Failing is good. At least, it was for me. I, through trial and error, learned that failing and asking for help was in no way weak. Because of this, I became successful after a past full of preparing for the worst. Failure wasn't my fear, per say, but it's product was. Failing produces fools, people who are pitied, and I didn't want to become the next class dunce. Success was the only solution in my mind, but it seemed so impossibly far away.
I don't come from a family where failure isn't an option; on the contrary, I come from a family where failure is an option. My parents never forced me to be something I couldn't be, and they've always had a very kind approach to my studies—whether or not I failed. I believe that was a very defining point that guided me through my own failures.
When I was in third grade, I had a tough time in school. Aside from the normal focusing issues, I was a new student, switching from one school to another. I had problems with friends, leaving me with no motivation to learn, and my teacher was constantly frustrated with my “lack of focus.” This formed a rut in my studies then, and studies to come.
Sitting in a classroom felt like a rope around my neck. I never learned multiplication properly, I couldn't read well enough, and my study skills were little to none. This continued to be a large hurdle that I couldn't jump over, causing me to fall behind and fail in school. Although my sixth-grade teacher invested in me, forming a new self-confidence I had never encountered before, It wasn't until the end of my Freshman year of High School that I really started to tackle this issue.
Freshman year was hectic. I wasn't studying, I couldn't do my homework properly, and I wasn't gaining any knowledge from my teachers. My parents decided that this was a problem bigger than anything our family could solve. Together, we decided that I go to tutoring during the summer to make up the classes I failed. An option I didn't approach open heartedly. I didn't want to ask for help, and I didn't want to need it.
As I started this process, I felt like I had something wrong with me and I needed to be analyzed under some kind of human microscope. I was wrong. We retraced my academic steps, finding the cracks (more like canyons) and filling them. I worked on multiplication, reading, and writing. We found that focusing wasn't the issue, but my own ability to follow along with my piers in the classroom. It was a slow process, but beneficial in both school and myself. I overcame my fear of the product of failure by becoming a product itself, and I defied my own ideal of what it lead to.
I learned that I failed.

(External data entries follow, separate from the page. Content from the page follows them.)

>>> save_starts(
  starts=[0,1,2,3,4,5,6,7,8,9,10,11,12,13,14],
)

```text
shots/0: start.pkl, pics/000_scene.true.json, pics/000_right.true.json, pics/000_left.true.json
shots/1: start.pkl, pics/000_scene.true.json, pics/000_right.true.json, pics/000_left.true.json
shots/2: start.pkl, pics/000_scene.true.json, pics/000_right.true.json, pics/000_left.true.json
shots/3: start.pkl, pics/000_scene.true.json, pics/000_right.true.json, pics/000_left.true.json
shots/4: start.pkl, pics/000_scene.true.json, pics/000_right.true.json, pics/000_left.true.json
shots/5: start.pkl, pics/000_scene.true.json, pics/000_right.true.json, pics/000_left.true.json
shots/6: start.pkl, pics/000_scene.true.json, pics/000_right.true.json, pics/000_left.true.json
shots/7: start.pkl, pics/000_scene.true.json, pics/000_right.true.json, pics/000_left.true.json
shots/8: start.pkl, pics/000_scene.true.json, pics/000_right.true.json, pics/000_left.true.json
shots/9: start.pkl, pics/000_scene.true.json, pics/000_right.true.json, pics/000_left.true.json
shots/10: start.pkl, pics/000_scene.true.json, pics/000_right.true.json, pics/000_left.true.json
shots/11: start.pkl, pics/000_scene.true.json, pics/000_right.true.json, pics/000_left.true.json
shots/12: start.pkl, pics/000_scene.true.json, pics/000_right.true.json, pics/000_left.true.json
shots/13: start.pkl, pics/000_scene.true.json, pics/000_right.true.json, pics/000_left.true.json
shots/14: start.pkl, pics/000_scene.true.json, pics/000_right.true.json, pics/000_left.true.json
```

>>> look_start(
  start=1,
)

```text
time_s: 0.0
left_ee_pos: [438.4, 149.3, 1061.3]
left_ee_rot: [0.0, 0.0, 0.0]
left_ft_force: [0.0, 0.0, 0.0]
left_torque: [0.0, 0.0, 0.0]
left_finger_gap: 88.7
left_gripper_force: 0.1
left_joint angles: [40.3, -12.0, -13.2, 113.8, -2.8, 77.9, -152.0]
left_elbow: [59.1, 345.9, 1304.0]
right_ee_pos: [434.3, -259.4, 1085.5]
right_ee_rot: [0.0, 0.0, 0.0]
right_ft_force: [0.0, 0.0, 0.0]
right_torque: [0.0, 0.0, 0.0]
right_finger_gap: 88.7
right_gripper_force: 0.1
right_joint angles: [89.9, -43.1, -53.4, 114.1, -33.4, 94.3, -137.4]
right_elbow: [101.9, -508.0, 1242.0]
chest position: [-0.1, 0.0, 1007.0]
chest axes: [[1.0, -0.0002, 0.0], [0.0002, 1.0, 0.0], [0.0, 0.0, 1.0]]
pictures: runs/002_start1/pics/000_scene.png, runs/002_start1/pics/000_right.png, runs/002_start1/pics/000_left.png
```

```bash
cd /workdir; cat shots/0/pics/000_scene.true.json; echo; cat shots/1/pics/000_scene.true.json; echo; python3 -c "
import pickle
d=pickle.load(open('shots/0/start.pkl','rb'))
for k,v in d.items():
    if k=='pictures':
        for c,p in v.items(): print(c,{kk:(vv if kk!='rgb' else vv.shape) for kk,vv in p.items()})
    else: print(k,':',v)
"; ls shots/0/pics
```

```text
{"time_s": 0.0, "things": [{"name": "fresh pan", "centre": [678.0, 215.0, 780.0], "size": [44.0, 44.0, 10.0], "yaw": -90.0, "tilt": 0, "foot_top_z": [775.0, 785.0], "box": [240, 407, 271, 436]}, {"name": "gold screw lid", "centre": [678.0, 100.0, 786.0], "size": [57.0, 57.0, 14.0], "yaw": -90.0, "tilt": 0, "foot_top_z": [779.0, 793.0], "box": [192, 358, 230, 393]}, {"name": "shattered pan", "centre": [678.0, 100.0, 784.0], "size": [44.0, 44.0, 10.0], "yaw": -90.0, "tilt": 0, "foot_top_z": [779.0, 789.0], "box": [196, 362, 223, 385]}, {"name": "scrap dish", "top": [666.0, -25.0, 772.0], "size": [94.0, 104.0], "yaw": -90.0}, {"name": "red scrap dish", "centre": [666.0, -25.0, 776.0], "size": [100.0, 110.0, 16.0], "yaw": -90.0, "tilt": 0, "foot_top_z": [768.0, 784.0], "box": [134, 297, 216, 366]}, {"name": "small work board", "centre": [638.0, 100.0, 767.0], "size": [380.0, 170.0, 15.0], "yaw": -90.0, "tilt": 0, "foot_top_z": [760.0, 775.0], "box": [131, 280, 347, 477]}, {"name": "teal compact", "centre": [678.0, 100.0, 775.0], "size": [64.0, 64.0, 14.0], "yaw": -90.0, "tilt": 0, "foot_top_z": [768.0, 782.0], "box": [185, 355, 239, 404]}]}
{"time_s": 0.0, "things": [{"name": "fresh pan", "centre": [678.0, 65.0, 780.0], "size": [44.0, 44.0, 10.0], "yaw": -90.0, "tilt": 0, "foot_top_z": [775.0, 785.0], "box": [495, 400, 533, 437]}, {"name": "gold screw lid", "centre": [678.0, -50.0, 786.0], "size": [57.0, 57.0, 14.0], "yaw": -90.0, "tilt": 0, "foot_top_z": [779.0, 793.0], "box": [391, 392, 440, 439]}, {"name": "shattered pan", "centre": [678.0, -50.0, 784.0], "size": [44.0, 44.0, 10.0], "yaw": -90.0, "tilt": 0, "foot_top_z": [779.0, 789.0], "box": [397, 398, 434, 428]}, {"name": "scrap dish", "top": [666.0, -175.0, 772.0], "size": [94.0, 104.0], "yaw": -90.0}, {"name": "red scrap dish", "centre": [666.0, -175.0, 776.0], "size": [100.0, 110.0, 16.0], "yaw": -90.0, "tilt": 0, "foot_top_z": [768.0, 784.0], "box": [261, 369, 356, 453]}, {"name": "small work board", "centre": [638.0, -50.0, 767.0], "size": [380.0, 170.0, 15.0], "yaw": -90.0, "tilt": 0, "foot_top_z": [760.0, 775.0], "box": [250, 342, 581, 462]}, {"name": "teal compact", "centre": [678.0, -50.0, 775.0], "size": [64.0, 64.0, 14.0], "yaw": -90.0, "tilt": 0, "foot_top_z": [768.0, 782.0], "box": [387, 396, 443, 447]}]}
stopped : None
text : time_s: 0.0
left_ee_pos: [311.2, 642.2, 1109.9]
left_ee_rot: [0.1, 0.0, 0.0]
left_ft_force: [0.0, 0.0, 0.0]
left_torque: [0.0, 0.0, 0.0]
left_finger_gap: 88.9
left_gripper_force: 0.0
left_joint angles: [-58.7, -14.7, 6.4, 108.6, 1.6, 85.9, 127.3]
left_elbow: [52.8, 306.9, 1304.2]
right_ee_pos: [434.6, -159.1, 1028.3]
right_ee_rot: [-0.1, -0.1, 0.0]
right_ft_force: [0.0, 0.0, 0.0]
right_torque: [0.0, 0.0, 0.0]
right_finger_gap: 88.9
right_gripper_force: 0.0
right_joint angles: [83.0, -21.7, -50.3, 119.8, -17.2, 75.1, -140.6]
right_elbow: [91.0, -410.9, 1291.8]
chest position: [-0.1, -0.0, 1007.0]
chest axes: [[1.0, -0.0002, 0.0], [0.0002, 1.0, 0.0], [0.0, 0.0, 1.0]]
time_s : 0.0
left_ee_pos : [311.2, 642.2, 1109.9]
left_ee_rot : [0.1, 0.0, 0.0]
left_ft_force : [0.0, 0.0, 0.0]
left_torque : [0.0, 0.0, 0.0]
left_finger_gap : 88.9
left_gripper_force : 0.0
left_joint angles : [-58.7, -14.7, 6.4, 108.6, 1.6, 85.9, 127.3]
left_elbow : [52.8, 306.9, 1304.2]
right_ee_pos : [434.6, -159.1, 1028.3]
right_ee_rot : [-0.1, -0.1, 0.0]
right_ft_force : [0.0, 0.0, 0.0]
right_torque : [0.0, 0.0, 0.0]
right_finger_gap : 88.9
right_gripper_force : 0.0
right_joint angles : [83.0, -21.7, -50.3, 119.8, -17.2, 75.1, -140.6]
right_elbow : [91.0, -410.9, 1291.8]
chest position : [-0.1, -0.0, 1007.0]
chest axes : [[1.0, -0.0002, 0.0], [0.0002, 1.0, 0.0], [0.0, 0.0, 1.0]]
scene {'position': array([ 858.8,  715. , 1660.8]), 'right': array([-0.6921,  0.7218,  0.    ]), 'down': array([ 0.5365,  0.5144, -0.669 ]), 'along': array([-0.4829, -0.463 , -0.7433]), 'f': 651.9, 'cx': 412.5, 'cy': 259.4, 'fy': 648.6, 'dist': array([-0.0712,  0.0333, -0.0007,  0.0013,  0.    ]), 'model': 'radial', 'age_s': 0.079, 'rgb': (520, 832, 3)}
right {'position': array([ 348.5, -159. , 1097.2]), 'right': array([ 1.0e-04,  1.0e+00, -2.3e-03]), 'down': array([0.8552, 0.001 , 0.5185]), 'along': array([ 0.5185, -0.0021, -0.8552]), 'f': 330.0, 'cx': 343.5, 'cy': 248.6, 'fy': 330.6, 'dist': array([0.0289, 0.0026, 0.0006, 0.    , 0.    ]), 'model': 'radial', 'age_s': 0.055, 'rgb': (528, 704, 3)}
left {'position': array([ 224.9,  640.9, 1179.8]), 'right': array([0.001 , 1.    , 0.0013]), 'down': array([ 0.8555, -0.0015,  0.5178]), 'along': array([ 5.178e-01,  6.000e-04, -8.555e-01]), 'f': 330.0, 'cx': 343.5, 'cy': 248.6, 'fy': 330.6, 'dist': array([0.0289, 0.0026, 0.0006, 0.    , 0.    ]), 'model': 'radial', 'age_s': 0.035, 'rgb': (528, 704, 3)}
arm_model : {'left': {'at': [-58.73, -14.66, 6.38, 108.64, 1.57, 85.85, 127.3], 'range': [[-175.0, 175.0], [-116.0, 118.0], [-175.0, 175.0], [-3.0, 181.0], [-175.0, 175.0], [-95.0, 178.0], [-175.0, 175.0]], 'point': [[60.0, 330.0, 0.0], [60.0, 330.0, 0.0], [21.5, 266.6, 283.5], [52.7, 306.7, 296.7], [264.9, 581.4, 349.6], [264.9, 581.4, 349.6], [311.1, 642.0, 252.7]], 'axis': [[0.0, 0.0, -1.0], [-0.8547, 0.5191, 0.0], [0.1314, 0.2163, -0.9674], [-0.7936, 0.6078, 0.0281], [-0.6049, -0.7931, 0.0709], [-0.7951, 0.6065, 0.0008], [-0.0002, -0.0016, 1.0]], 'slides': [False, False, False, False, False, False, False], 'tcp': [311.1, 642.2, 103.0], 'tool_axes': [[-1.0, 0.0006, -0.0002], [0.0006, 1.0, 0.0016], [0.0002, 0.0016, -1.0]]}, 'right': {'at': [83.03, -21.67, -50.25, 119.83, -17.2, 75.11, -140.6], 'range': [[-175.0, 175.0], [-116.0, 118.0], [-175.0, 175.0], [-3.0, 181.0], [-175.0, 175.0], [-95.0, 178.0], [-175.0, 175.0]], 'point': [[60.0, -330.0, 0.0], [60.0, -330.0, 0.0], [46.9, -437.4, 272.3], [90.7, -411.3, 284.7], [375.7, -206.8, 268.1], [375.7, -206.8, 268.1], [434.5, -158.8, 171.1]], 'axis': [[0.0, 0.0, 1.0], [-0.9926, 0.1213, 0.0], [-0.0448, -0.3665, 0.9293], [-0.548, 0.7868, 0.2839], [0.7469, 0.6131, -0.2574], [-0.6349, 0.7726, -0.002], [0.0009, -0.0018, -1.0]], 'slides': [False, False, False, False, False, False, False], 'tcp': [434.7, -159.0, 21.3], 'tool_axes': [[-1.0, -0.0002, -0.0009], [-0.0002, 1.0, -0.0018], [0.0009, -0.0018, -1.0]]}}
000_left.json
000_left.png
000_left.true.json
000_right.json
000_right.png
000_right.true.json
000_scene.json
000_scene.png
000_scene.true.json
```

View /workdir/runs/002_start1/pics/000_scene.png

And I learned that failing isn't losing. No, failing is simply a longer route to winning. I've gained a lesson I'm grateful to have learned so early on in life, not that failing is okay, (my parents engrained that in me long ago) but that asking for help after failing isn't weak. I'm stubborn and fiercely independent, asking for help was no option in my mind. But I've grown comfortable with it now. I ask questions, I'm persistent for answers, and I'm not embarrassedto ask the same question twice. I found pride in my failures because they lead to success, as long as I was willing to keep going.
This honestly isn't meant to be as dramatic as it ended up being... :I I was reading it through and felt it to be a bit over-dramatic, but oh well.